Anyway, not dwelling much over the hard learned lessons… 🙂 Let’s go into the main part! As per the rule of the event, the first and the most important one was to try a recipe from the blog and post it on the FB page with tags of five people. So who all had done that, is what you find in this album of all the tried and tasted – thank you for all the wonderful feedback! This is what keeps food bloggers like us fully motivated. For all of them who participated as per the completion of all the event rules, the winner selected using the Rafflecopter is NILOUFER RIYAZ!!! Congratulations, dear… will get in touch with you, so that we can look into how we can arrange the beautiful baking set from “The Cooking Doctor” and enjoy baking in them! 🙂
For all your lovely readers, today I am sharing the cake I baked for Azza’s birthday last month. We never celebrate birthdays as it is not part of Islamic culture, however just for the reminiscence of the day, I purchase a cake so that we all can enjoy, and of late, consider baking one. I was really excited about doing this cake. Somehow, the cakes I have baked during her last three birthdays were flops! All utter disappointments that struggled to get over… Not that I was 100% satisfied with this cake, but this was a much better attempt and we all really enjoyed the cake. Frosting is not something I like to do because we all prefer just normal snack cakes, however at times it is good to go a bit overboard when the day is for some happiness, right? 🙂 Off to the way I made it… Cake recipe adapted from here
White Chocolate Cake with Strawberry Butter-cream
- FOR THE CAKE:
- 1 1/8 cup all purpose flour
- 1 tsp baking powder
- 1/4 tsp salt
- 2/3 cup milk
- 2 ounces white chocolate chips/ drops
- 1 tsp vanilla essence
- 85 gm butter softened
- 2/3 cup sugar
- 1 large egg room temperature
- FOR BUTTERCREAM:
- 8 strawberries cleaned and chopped
- 2 tbsp sugar
- 175 gm butter softened
- 1 1/2 cup icing sugar
- 1 tsp vanilla essence
- 2-3 tbsp milk
- FOR DECORATION:
- White chocolate coins
- Preheat oven to 180 degrees. Grease and flour a 6 inch pan and set aside.
- Mix the dry ingredients - flour, baking powder and salt in a bowl using a whisk.
- In another bowl, warm the milk - no need to boil. Add the white chocolate and stir until melted. Add in the vanilla and set aside.
- In a large bowl, beat the soft butter and sugar till well combined.
- Add in the egg and beat well.
- Now add half the flour mixture and the chocolate milk mixture and beat till combined.
- Add in the remaining flour mixture and chocolate milk and beat till combined.
- Pour into the prepared tin and flatten the top.
- Bake for 40-50 minutes till skewer comes out clean. Cover the top with aluminium foil after baking for 30 minutes to avoid a dark top.

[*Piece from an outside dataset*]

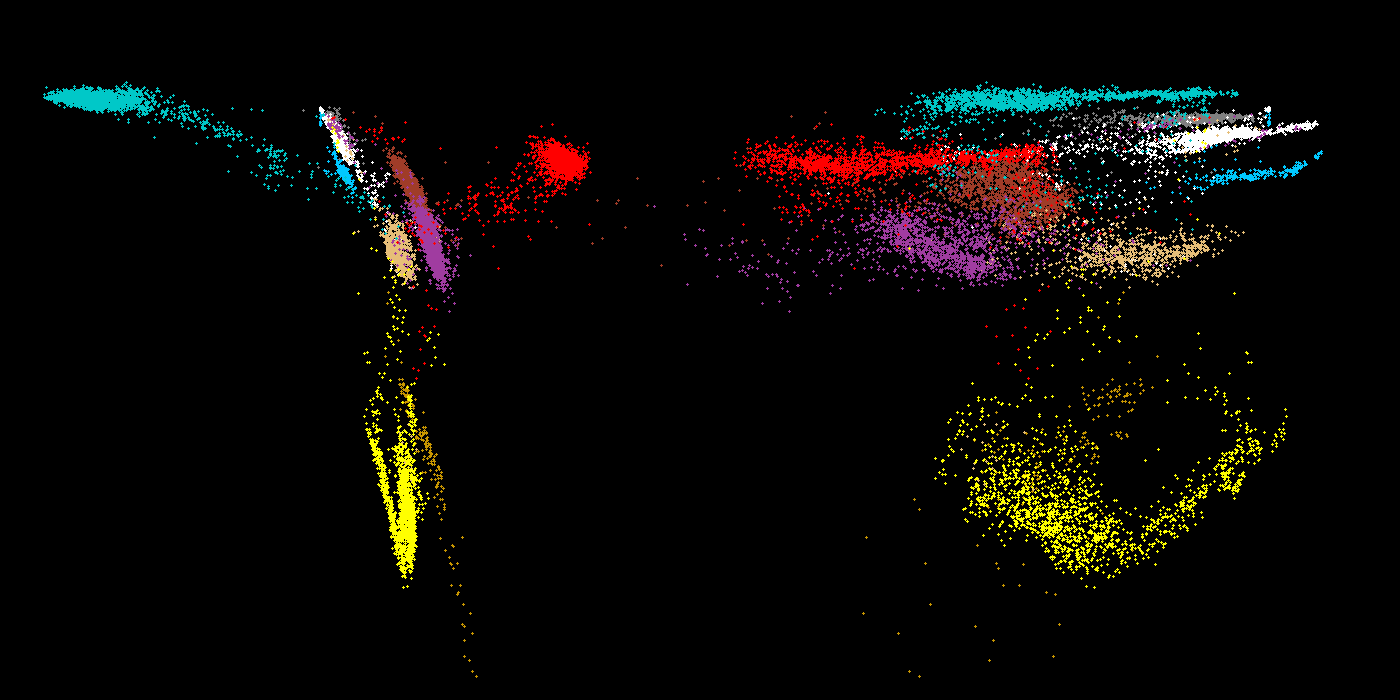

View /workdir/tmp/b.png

- Cool in the pan for 10 minutes. Slowly flip the cake onto a cooling rack. Cool completely.
- Meanwhile, let's make the frosting. In a small saucepan, add the strawberries and sugar and cook on low flame till the whole mixture gets mashed up and reduces. There should be no liquid at all. I cooked for more than 40 minutes and got two tbsps of strawberry compote. Allow to cool completely.
- In a large bowl, add the butter and cream it for a couple of minutes.

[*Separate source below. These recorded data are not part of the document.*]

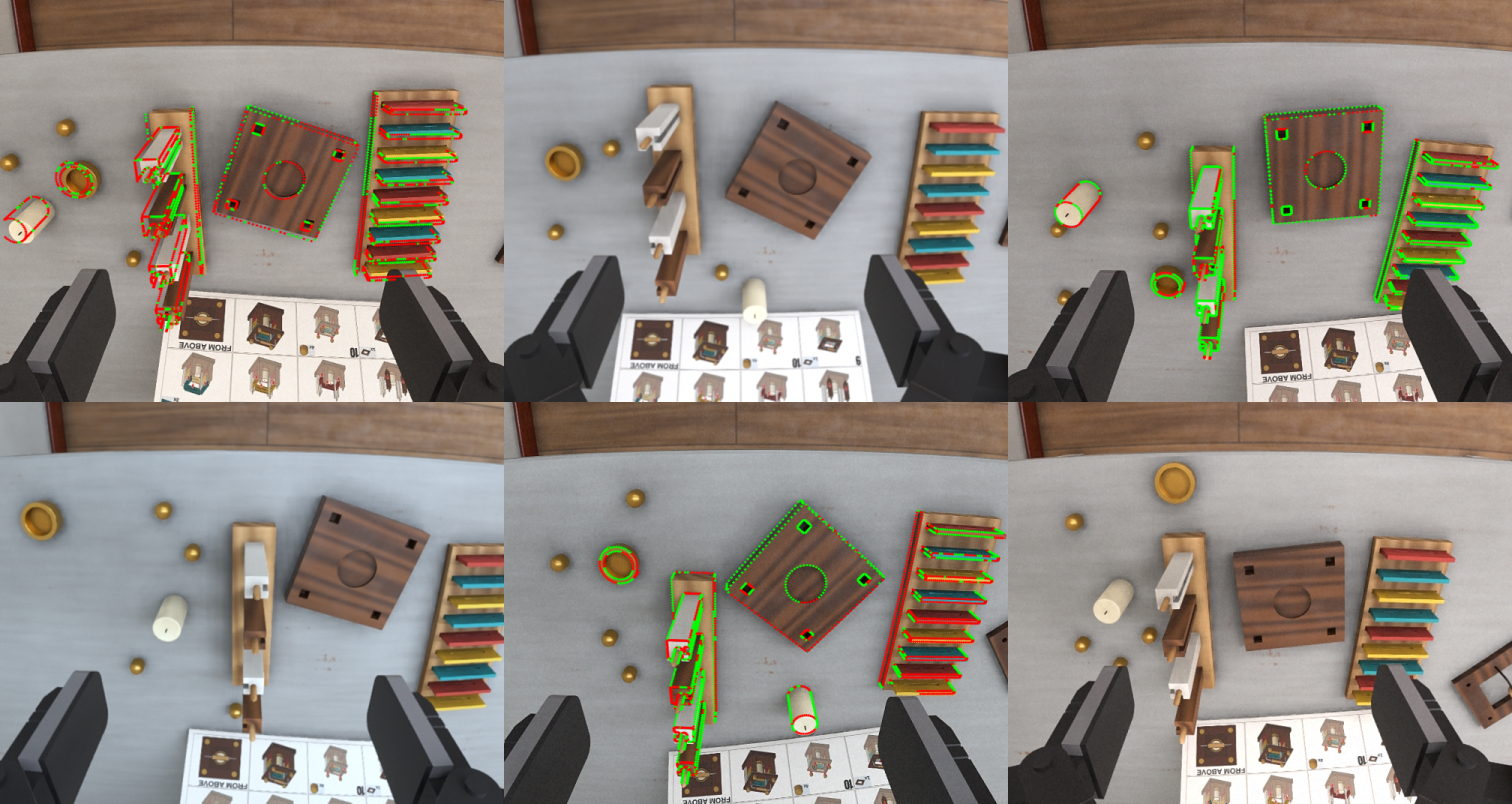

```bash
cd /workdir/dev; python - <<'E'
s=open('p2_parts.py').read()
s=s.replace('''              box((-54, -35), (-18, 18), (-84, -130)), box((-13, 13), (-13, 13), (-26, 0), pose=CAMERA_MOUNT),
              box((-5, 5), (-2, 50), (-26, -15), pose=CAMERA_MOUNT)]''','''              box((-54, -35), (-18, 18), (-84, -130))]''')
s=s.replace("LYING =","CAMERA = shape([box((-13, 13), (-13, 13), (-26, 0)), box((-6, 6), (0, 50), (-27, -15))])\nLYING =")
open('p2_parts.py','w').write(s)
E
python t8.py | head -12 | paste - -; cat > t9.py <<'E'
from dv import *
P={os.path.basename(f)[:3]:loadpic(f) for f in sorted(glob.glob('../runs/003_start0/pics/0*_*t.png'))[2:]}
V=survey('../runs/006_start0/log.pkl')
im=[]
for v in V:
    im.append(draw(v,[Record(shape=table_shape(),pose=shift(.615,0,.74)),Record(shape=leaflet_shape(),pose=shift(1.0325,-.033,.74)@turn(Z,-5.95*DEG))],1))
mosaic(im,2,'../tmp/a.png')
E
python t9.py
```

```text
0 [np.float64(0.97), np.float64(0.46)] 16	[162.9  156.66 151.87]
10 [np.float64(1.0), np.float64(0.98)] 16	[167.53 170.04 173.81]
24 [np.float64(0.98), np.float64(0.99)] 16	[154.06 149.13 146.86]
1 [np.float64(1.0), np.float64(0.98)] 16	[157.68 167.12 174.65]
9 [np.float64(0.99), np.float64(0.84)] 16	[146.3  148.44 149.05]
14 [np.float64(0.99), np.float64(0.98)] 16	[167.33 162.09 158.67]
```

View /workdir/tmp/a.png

- Add 1/2 cup sugar and beat till creamy.
- Now add the next 1/2 cup sugar and beat again for 5 minutes.
- Add the final 1/2 cup sugar and vanilla and beat well.
- Add in the strawberry compote and beat for a couple of minutes.

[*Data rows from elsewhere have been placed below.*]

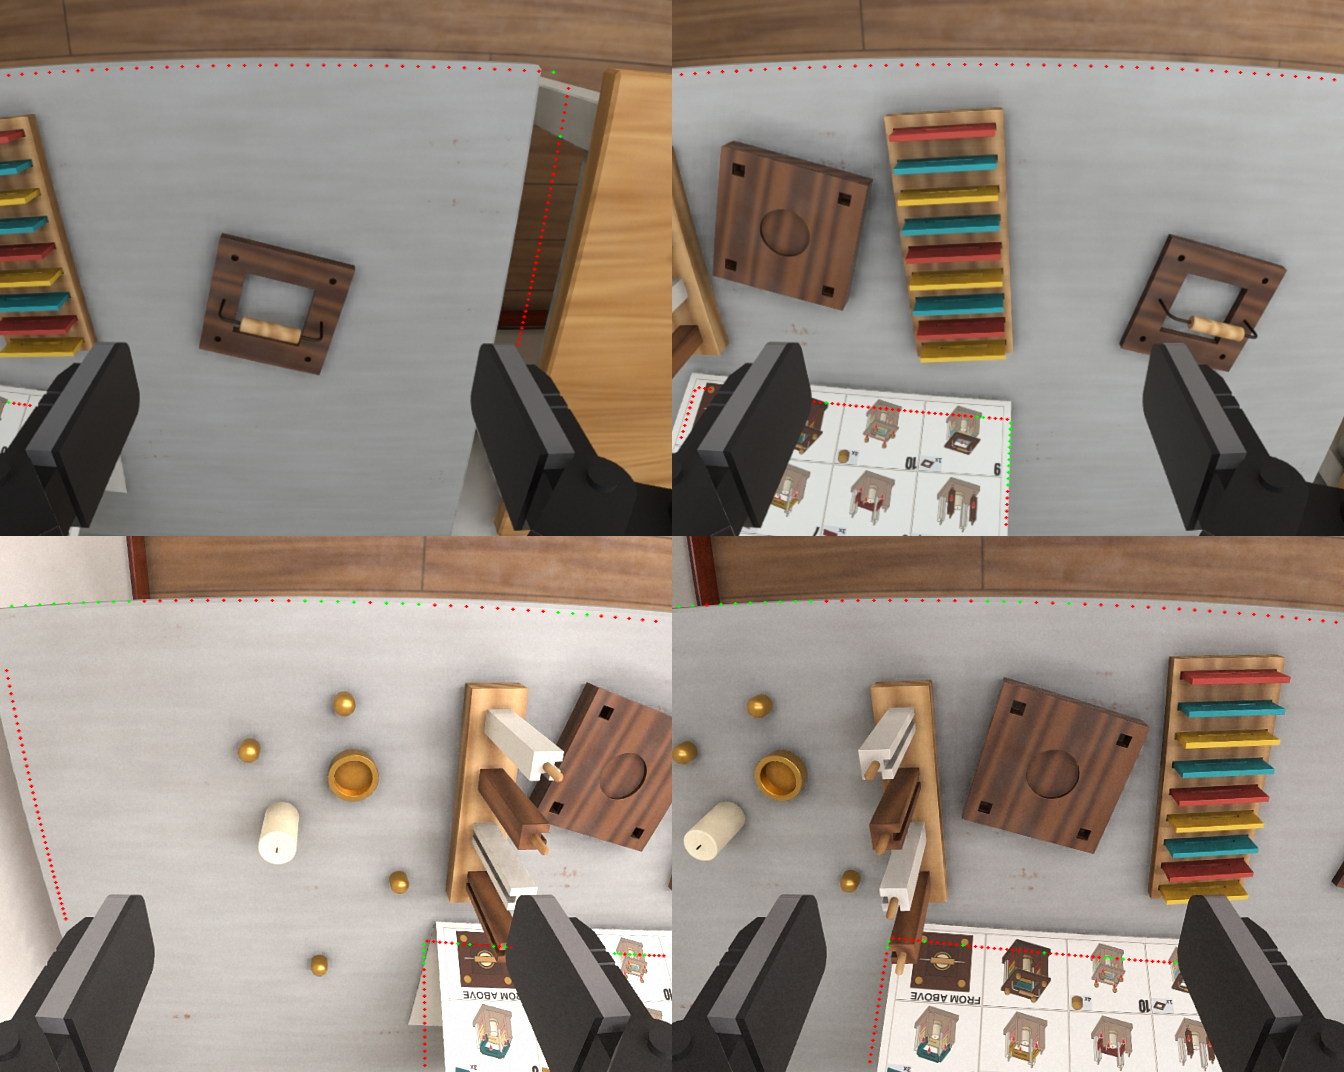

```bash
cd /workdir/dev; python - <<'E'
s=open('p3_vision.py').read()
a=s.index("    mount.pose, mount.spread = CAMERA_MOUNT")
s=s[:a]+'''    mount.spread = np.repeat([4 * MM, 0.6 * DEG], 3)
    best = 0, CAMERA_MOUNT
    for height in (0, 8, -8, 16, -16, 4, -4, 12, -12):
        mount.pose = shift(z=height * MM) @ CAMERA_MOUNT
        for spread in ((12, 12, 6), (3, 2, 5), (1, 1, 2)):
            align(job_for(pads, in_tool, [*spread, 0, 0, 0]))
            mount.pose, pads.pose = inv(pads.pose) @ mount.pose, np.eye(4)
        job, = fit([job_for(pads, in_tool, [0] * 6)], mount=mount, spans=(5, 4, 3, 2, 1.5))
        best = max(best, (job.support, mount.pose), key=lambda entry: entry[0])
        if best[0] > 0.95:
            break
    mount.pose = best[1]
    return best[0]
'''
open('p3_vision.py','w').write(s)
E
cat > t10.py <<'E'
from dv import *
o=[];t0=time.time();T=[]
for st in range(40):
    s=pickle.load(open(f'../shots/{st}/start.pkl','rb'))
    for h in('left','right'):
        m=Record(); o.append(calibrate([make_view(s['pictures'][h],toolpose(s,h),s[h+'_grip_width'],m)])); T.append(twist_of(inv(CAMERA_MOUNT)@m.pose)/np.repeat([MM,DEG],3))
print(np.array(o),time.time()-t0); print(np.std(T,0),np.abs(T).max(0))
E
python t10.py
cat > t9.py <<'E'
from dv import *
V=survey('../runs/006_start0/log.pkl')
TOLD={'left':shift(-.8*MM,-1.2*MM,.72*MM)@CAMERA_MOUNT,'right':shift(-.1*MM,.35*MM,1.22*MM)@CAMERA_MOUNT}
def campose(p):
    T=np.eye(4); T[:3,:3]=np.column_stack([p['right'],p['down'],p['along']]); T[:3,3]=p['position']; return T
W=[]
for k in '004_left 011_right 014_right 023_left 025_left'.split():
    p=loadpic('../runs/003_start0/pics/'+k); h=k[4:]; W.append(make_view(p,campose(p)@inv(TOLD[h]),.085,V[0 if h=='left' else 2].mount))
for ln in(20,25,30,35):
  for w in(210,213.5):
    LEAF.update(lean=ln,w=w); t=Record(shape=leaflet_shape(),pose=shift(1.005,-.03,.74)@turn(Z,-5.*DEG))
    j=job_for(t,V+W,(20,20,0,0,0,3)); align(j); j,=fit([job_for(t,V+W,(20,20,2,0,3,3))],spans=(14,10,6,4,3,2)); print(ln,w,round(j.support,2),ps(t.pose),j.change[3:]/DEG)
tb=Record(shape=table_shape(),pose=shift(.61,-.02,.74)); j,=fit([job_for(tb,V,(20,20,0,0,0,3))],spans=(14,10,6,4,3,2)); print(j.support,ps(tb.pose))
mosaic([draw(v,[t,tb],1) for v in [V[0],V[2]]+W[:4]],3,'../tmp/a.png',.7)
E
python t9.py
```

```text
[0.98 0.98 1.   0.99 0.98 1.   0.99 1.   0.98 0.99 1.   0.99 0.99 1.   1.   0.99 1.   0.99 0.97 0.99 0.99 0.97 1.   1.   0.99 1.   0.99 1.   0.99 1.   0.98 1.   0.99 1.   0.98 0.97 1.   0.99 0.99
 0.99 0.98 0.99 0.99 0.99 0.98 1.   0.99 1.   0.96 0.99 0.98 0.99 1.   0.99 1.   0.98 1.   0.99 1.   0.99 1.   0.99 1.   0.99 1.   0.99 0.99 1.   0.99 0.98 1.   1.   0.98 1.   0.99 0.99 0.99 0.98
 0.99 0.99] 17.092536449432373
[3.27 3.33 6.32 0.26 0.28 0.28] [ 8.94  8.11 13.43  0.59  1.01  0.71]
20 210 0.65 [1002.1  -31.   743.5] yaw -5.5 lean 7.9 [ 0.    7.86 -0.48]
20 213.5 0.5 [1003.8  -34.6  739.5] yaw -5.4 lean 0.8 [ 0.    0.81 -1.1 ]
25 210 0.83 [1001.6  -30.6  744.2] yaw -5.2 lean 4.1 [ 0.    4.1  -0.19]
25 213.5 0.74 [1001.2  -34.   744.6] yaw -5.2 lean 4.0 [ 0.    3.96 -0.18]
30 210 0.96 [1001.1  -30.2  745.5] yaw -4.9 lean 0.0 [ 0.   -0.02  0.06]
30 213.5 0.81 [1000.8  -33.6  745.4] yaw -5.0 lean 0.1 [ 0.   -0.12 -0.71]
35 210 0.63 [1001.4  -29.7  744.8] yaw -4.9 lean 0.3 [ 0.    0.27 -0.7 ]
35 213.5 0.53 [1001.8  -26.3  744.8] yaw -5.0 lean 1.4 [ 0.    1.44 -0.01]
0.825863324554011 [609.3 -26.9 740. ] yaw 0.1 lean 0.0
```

- Add in the milk if the butter-cream looks too stiff. Scrap the sides and fold with a spatula. Leave in the fridge for 15 minutes.
- Cut the top of the cake to level. Cut the cake through the center.
- Put some strawberry butter-cream and slather lavishly. Now put the half on top.
- Use the butter-cream to cover the cake completely on the sides and the top. Use your spatula to make neat surfaces - mine is just OK!
- Decorate with strawberries, white chocolate coins and sprinkles as you wish!
You can substitute strawberry compote with jam, but keep a watch on the consistency of the butter-cream.